Si es así, si lo que llamamos rumbosamente “identidad” a lo que más se parece a lo mejor es a un vertido tóxico ideológico, a un desguace de imágenes, a un almacén de chatarra comunicativa o una papelera de ordenador, si ya no se trata tanto de una desviación viciosa de la personalidad sino de una verdadera disolución de la personalidad, si ya no hay carácter que valga, temple, entereza, valor sereno y ecuánime —todas esa antiguallas— desde el que advertir primero, desde el que darnos cuenta, tomar conciencia, y aprestar una resistencia suficiente, si de todo se hace enseguida palabrería, publicidad, propaganda, politiquería, y si todo ello es indiscriminado e imparable, una tendencia imparablemente destemplada, toda acción en ese sentido será, en la medida en que es tal, una acción o una postura antisocial, antimasiva, aristocrática si se quiere. 

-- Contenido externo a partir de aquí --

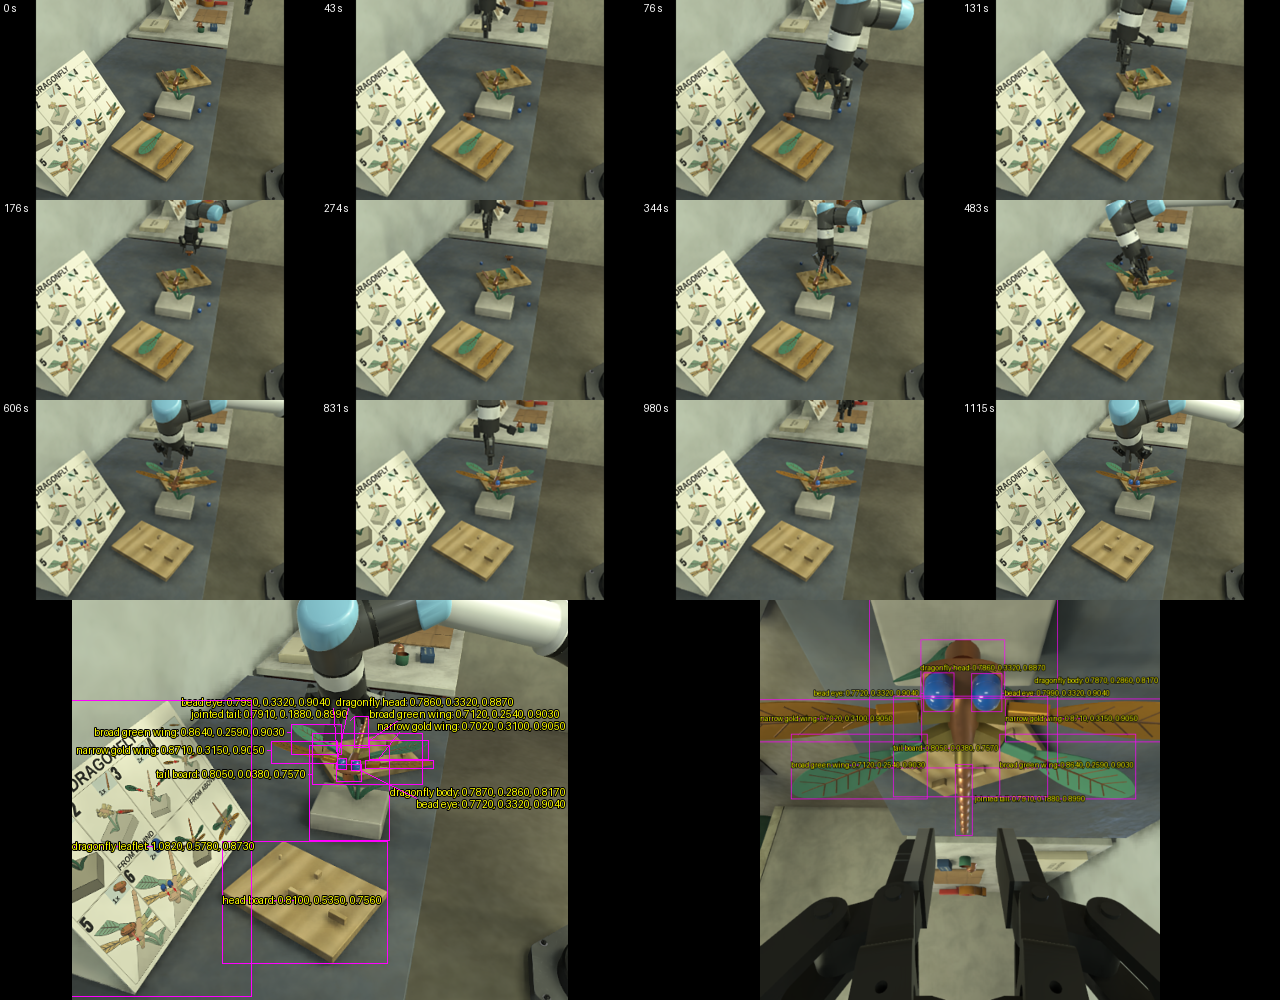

Para concluir, y por si de algo vale, vamos a recordar brevemente lo que es templar, templanza, temple. Templar es atenuar, moderar, suavizar; es también apaciguar la violencia, la vehemencia, la cólera y los extremos; es mezclar una cosa con otra, un color con otro, como en la pintura; es afinar, pero para ello también atirantar, tensar, buscar la tensión en las cosas, entre el arco y la cuerda. Es asimismo dar dureza y elasticidad, fortaleza, como al templar el hierro, y es adaptar las velas a la fuerza del viento. También combinar con armonía los colores para que no desentonen. Templar es, como en la tauromaquia, adecuar el capote o la muleta a la embestida. Ahí es nada: adecuar a la embestida, adaptar a la fuerza del viento, dar dureza y elasticidad, fortaleza, tensar con justeza, atenuar, moderar, mezclar, combinar. De que de todo esto se haga tesoro, pensamiento, meditación, acción, carácter, y no palabrería, intoxicación, consumo y manipulación del lenguaje, tal vez dependa en buena medida nuestro futuro como sociedades y como personas, si es que queremos seguir siendo eso.

*J. Á. González Sainz (Soria, 1956) es escritor. Su último libro es ‘La vida pequeña. El arte de la fuga’ (Anagrama, 2021).